Vaccinators administered second doses at the Mexico Area Family YMCA.

MEXICO - Almost 2,300 people received their second shot of the Pfizer vaccine Thursday in Audrain County.

The event was part of the state’s mass vaccination events, held in conjunction with the Missouri National Guard. The event was rescheduled to Thursday after winter weather canceled the original second dose clinic last week.

Gina McCulley and her father both got the shot Wednesday at a new location, the Mexico Area Family YMCA. She said she felt a sense of relief.

"It will make me feel more at ease with all the COVID mess and would be nice if things got somewhat back to normal because people were sick of quarantine," McCulley said.

Orthopedic surgeon Kathleen Weaver is among those giving vaccinations. She said the process has moved much more smoothly this time around.

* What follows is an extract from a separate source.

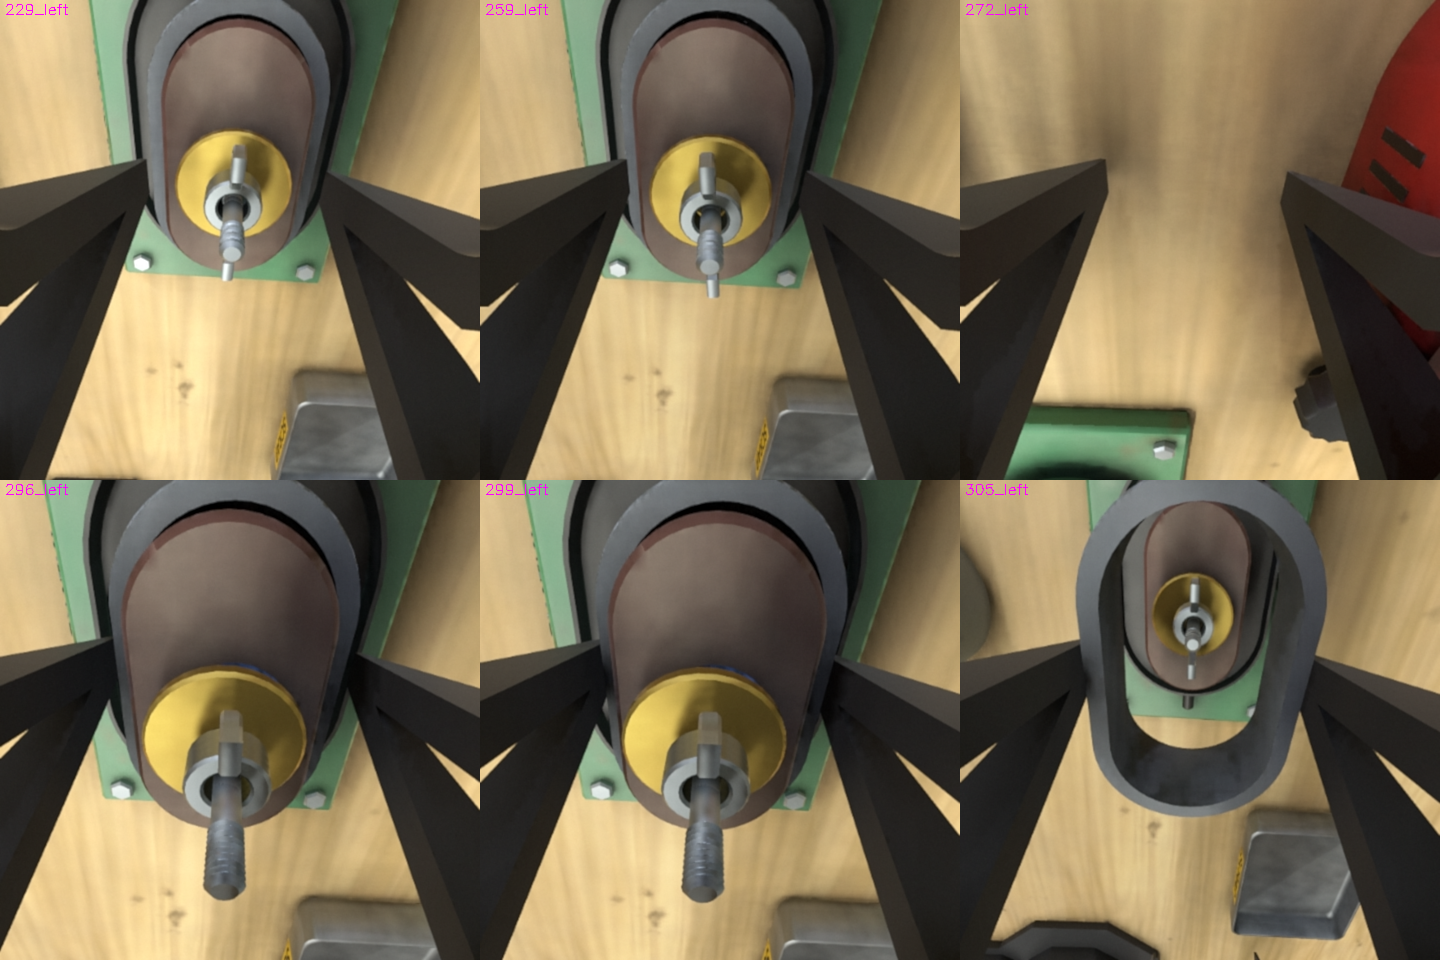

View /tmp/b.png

"It's fantastic. I happened to be at the first one, and it was first come first serve and it was very exciting. This is much calmer and much easier but we also knew how many people we were going to have since its the second shot. It's much easier to organize," she said.

McCulley agreed that everything went smoothly.

"This was a lot smoother and I literally just got in in like, five minutes and it was so smooth," she said.

The thousands of people who received their second dose will be much less vulnerable to COVID-19, but it make take some time to fully take effect.

"After the first one you can have up to 50% of immunity. After the second it's somewhere close to 90, but you're not totally immune until about three weeks after the second shot," Weaver said.

Some people will experience side effects after receiving their second dose. Weaver says not to be alarmed.

"There are a fair number of people who say their arm is more sore and have flu-like symptoms the next day, but that's not a bad thing. It means your body is mounting a response so if you do run into the COVID virus you could be potentially immune," she said.

Craig Brace is the administrator and CEO of the Audrain County Health Department. He says that despite the delay, these shots were still given at the proper time.

"It's still okay giving doses up to six weeks. Today, we're at 35 days," he said.

Brace says the department is making sure that no vaccines are allowed to spoil.

"We will redistribute them to other county health departments and work with DHHS to help us find where we can distribute it. No vaccine will go to waste," he said.

Brace says Thursday's event was a great success.

It's an incredible feeling to be able to do this and we're pleased we can  vaccinate such a large group of individuals not just from Audrain County but across the region and the state. We're super happy to get to do this," he said.

Weaver was proud to help distribute vaccines.

"It's so nice to be a part of history. It's making sure we do the best we can by our community folks and our public health folks have been stellar, and the military coming... That attitude has been amazing and wonderful to be a part of," she said.